Split the deal to reach for bigger upside

Advice on investing and splitting the deal in order to share risk and reach for rewards that may otherwise be unattainable from Fred Wilson in Splitting The Deal at A VC.  His experience comes from venture capital, but these seems applicable in any type of private investing.

I am a firm believer in splitting the deal, even when the economics (another word for ownership) suggest that there is no room for others.

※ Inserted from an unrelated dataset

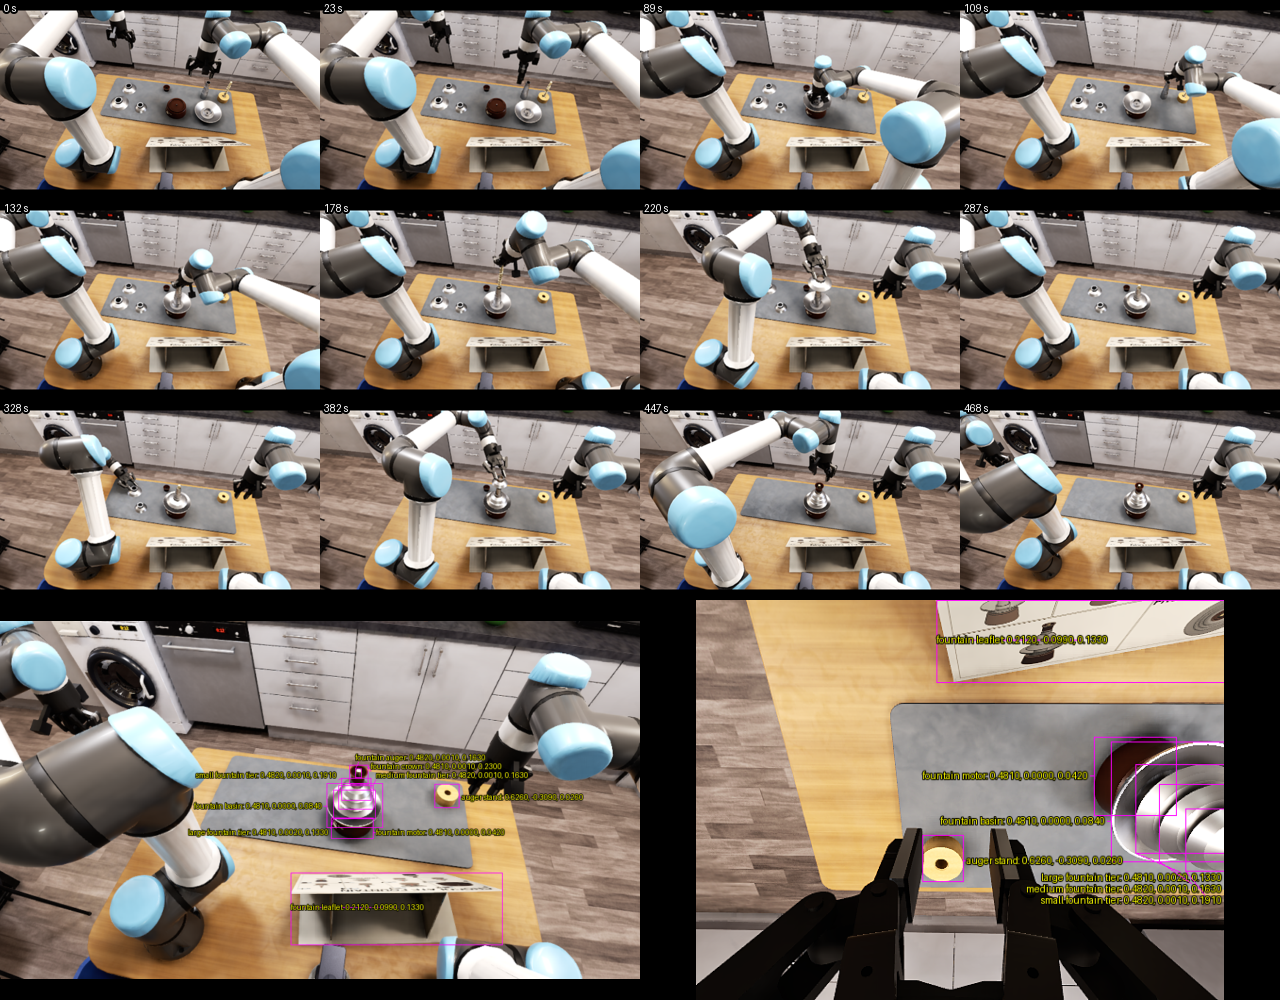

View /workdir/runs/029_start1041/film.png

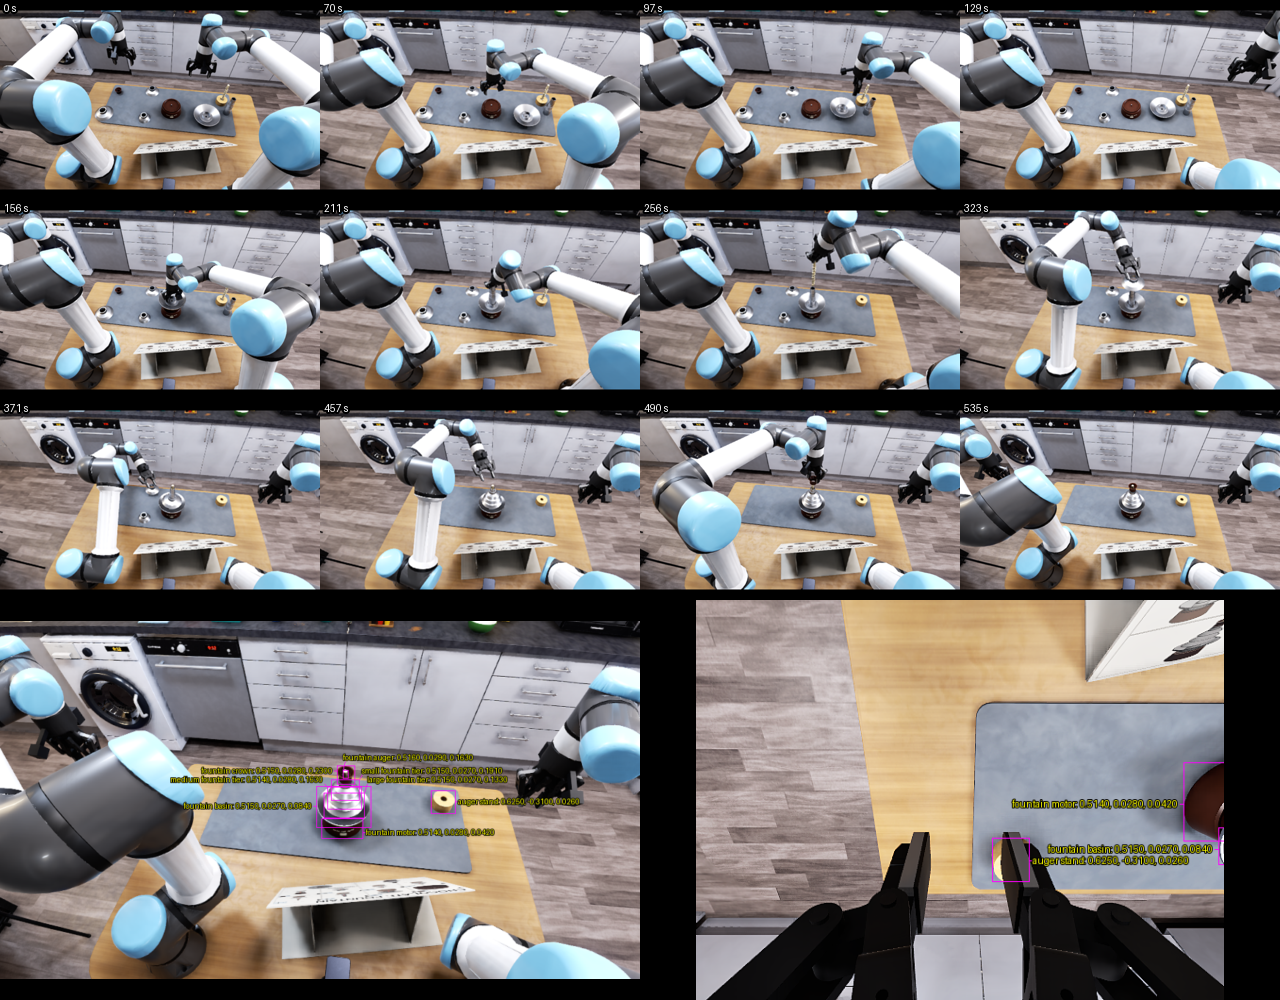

My personal track record tells me that splitting the deal works. It helps you step up to something that has a lot of risk but also a lot of upside and it brings other people who can add value into the situation early on.

At a time when we are seeing venture funds get bigger and bigger, I am convinced that the hallmarks of old school early stage investing; small fund sizes, small rounds, and syndicates remain best practices

Risk Ratio & Asset Allocation

Continuing on our recent theme of structuring and building stock and alternative investment portfolios, I wanted to share a few thoughts on how risk ratios play into asset allocation.

When assessing any opportunity, it’s important to look at the best and worst case scenario, at least taken to a reasonable degree, then compare the potential gains versus the potential losses to get a risk ratio. Defining the downside is relatively easy stocks by setting stop losses set at a reasonable amount below the investment value.

In alternative investments, it’s not quite as easy as setting a stop loss sell price. To start, there’s the problem of valuing alternative assets. Values can only be considered estimates until a sale occurs, as prices often can fluctuate significantly in private asset sales. That leads to the second problem of a limited market of buyers for alternative assets. Alternative assets are decidedly less liquid than stocks, so when considering the worst case scenario, you need to consider the actual value if you needed to liquidate for cash within a reasonable amount of time. That time changes based on cashflow requirements, type of asset, and other variables that can be assessed on a case by case basis.

The upside is a relative guess for both stocks and alternative investments, though assets like real estate are typically much easier to estimate than a single stock or a single angel investment. In all cases, it’s important to come up with a reasonable estimate of the target value, should everything go right.

From there, it’s easy to get a risk ratio by dividing the potential gain by the potential loss. A high risk ratio means there’s more upside and implies the likelihood is decreased. While true, it’s important to account for how much capital is at stake and know how often you need to be right in order to win.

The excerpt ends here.